Thursday, 15 August 2019

Titik 0 Yogyakarta Yang Tidak Pernah Sepi

Titik 0 yang tidak pernah sepi
Kamipun turun dari andong tidak beberapa jauh dari titik 0, karena kalau mau turun tepat di lampu merah nanti mengganggu pengguna jalan yang lain.

Titik 0 ini walaupun malam sudah beranjank larut tapi seperti memiliki magnet sendiri sehingga tempat ini tidak pernah sepi, Nol Kilometer bukan hanya sekedar pusat keramaian di Yogyakarta. Terdapat sejarah yang terselip di dalamnya. Nol Kilometer sebagai denyut nadi Kota Yogyakarta mempunyai mitos garis sumbu imajiner yang menghubungkan antara pantai Laut Selatan, Keraton hingga Gunung Merapi. Selain garis imajiner, Yogyakarta juga memiliki sumbu filosofis yakni Tugu, Keraton, dan Panggung Krapyak, yang dihubungankan secara nyata berupa jalan. Panggung Krapyak ke utara menuju ke Kraton melambangkan perjalanan manusia dari bayi lahir hingga dewasa, sedangkan dari Tugu ke Kraton melambangkan perjalanan manusia kembali ke sang Pencipta.
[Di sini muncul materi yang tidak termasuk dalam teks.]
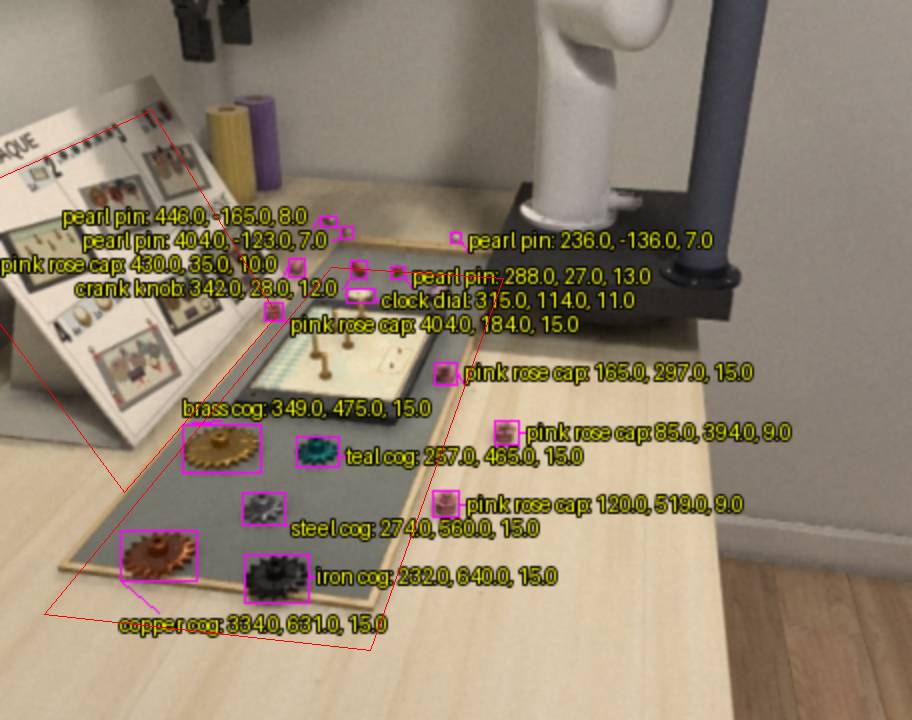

Titik Nol Kilometer bisa disebut sebagai Eropanya Jogja. Alasannya karena kawasan ini dikelilingi oleh bangunan kuno yang menjadi cagar budaya. Setidaknya ada enam bangunan, yaitu Benteng Vredeburg, Bank BNI, Kantor pos, Pasar Beringharjo, Monumen Serangan Umum 1 Maret, dan Mirota Batik. Cagar budaya tersebut menjadi saksi bisu sejarah panjang keraton Yogyakarta. Pesona Mini Eropa di Jogja ini makin terlihat ketika malam hari.


Sebenarnya kami ingin menghabiskan waktu lebih lama di sini, karena hanya baru dari 1 sisi km 0 yang kita injak, belum dari sisi lainnya tetapi besok harus berangkat pagi lagi untuk tujuan wisata lainnya.

Untuk kembali ke penginapan kami harus berjalan kaki yang lumayan jauh sekitar 1,5 Km, tetapi karena jalan nya selalu ramai tidak berasa sudah berapa jarak yang kita tempuh, sekitar setengah perjalanan,




"Yah.. mampir dulu ke angkringa situ, kita minum wedang ronde dulu"kata bunda
"Sego kucing lagi "kata anak-anak gembira

akhirnya kamipun makan di salah satu angkringan di kawasan jalan malioboro ini, walau tidak dapat tempat lesehan, duduk di kursi trotoarpun tidak menjadi masalah, anak-anak memesan nasi kucing dan beberapa tusuk sate di sertai gorengan, sedangkan bunda memesan wedang ronde hangat.